We Are What We Watch

What Reality TV Costs Us

(photo: http://www.flickr.com/photos/dhammza/)

The sheer amount of “reality television” on the air most evenings is disturbing. Even more disturbing is the fact that the vulgar, base, inane, and otherwise offensive content of these television shows passes for entertainment and many young Americans are being raised on a steady diet of this brainless garbage.

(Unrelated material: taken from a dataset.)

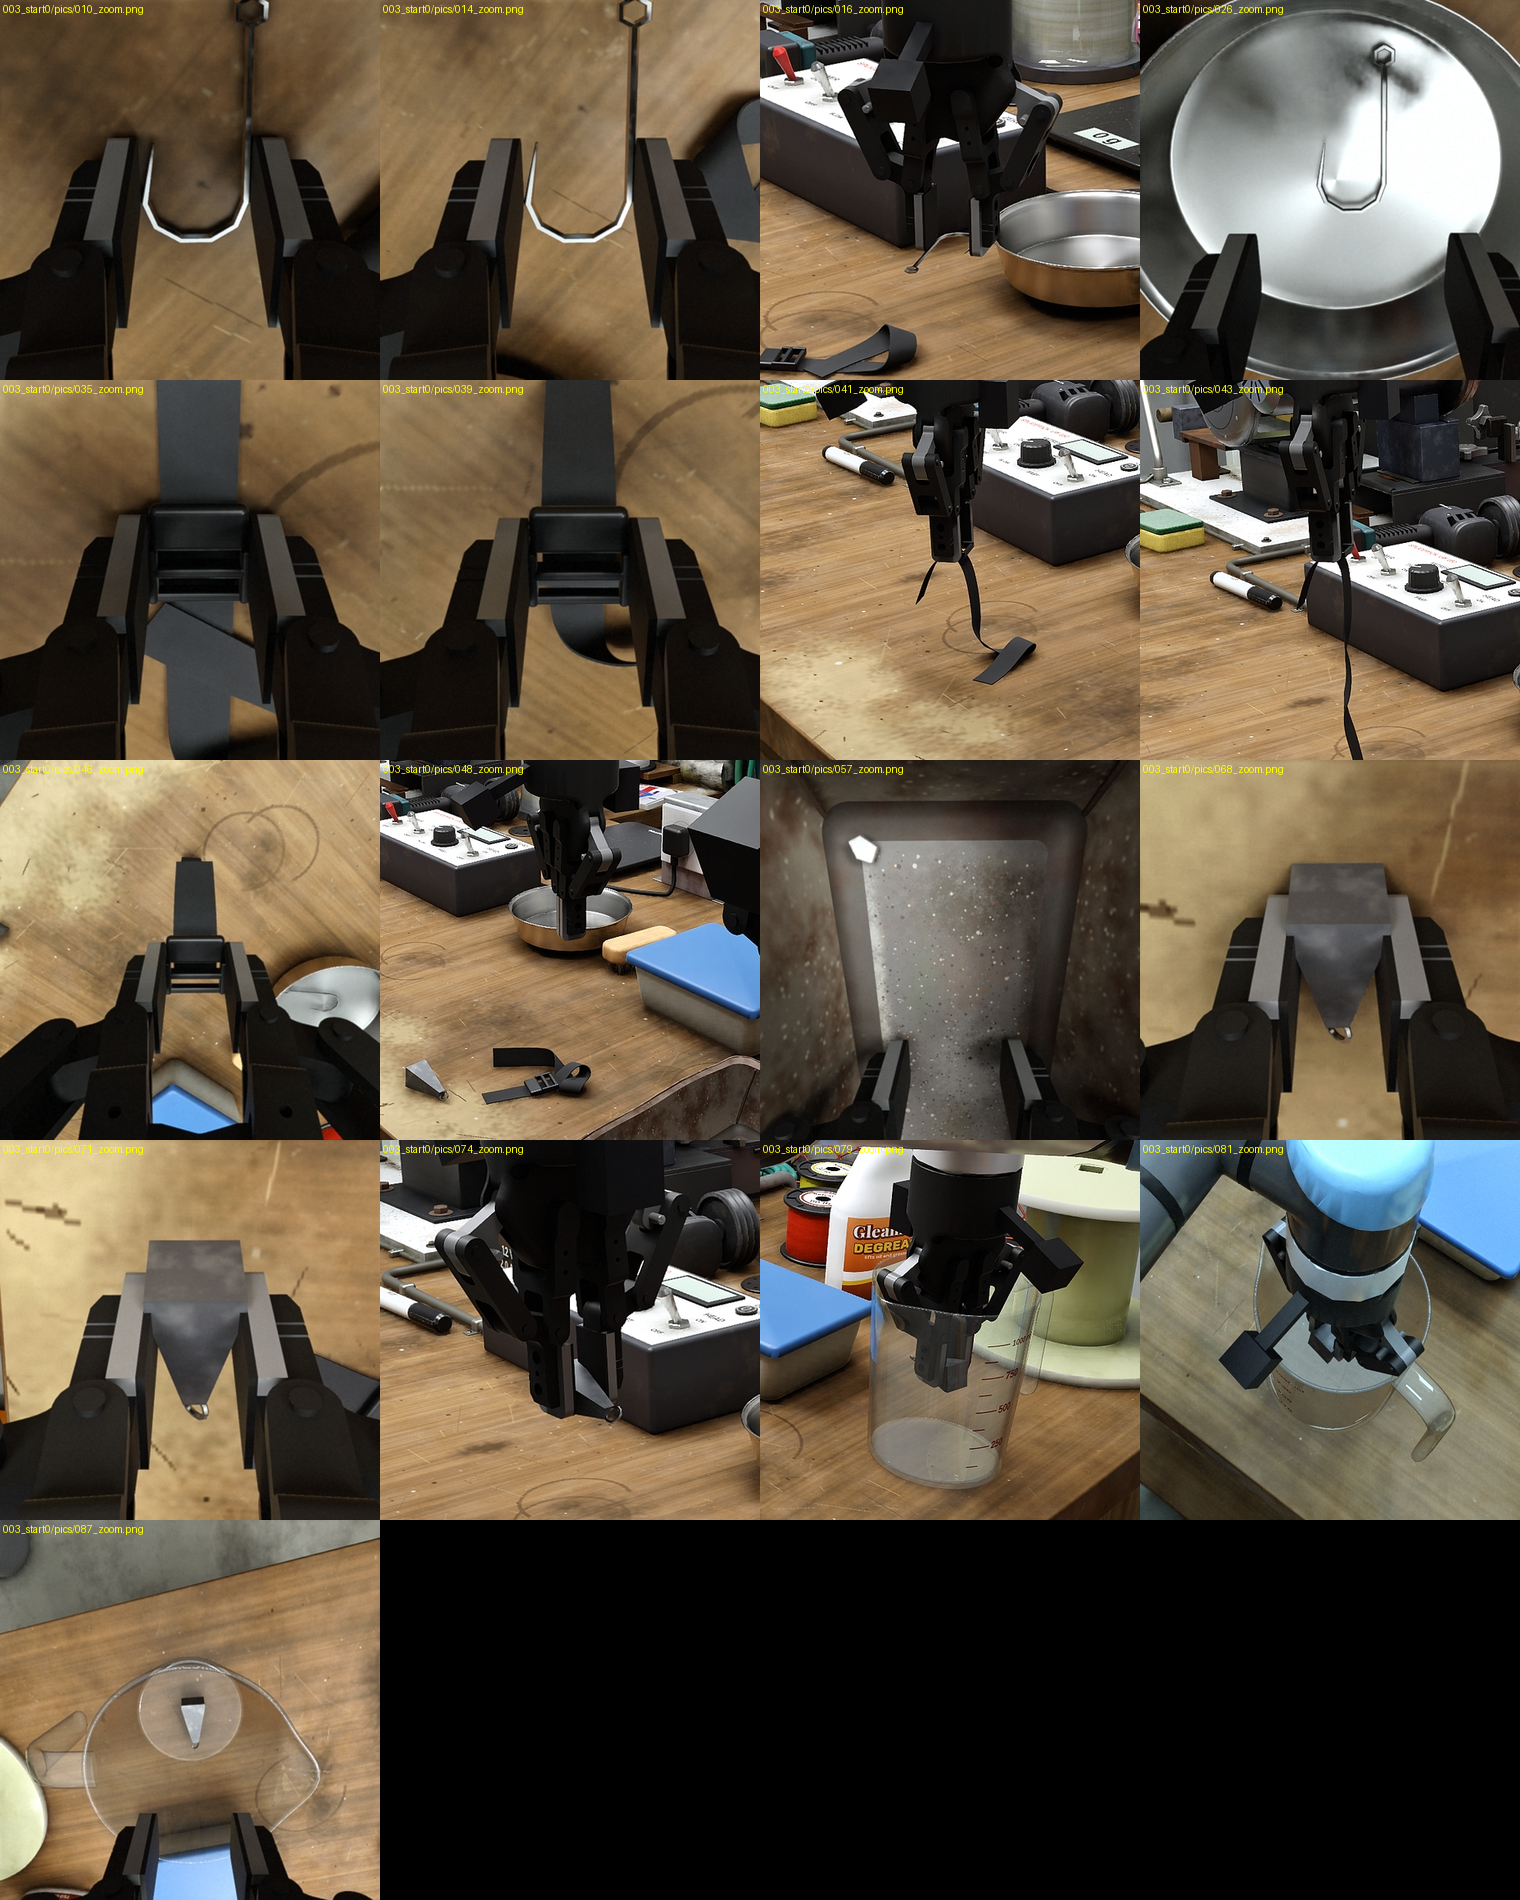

For these reasons, I was intrigued to happen upon a new book and website dedicated to exposing the insanity and danger of reality TV:

Reality Bites Back

In Reality Bites Back: The Troubling Truth about Guilty Pleasure TV, Jennifer L. Pozner, founder and executive director of Women In Media & News (WIMN), takes a fierce, funny, and in-depth look at how reality TV affects our beliefs, our behavior, and our culture. This genre encourages us to think less and buy more… but Pozner isn’t buying. Instead, she lays out the deep-seated biases reality TV promotes about women and men, race and class, love and marriage, sex and beauty, advertising and consumption, and more. Drawing on a decade of journalistic research, she connects the dots between reality TV’s hostile representations of women and people of color to decades of similarly harsh narratives in news media and politics.

Do you watch Reality TV?

I was an early fan of Survivor—the pioneer American reality television—back in its early days, but I don’t watch that one anymore.

I have seen enough clips of many of the newer, bolder shows mentioned at Reality Bites Back, however, to know that author Pozner is not exaggerating when she claims that our culture is at stake.

She writes:

“On The Bachelor, twenty-five interchangeable hotties compete for the chance to marry a hunky lunkhead they don’t know from Adam. Weepy waifs line up to be objectified for a living (or simply for a moment) on America’s Next Top Model. Wealthy ladies who lunch backstab while obsessing over brand-name clothes, cars and jewels on The Real Housewives Of…everywhere. Branded “ugly ducklings,” appearance-obsessed sad sacks risk their health to be surgically altered on The Swan and Dr. 90210. Starved women get naked for Oreos and men gloat about “dumb-*** girl alliances” on Survivor. Women of color are ostracized as deceitful divas on The Apprentice, lazy or “difficult” on Wife Swap and Bridezillas, and “ghetto” train wrecks on VH1’s Flavor of Love and I Love New York. And through it all, slurs like ... are tossed around as if they’re any other nouns.”

This is entertainment?

This is the best we can do?

Of course it isn’t. But until those of us who choose to watch television demand something other sex-saturated, mindless drivel aimed at the lowest common denominator ... sex-saturated, mindless drivel aimed at the lowest common denominator is exactly what we’ll get.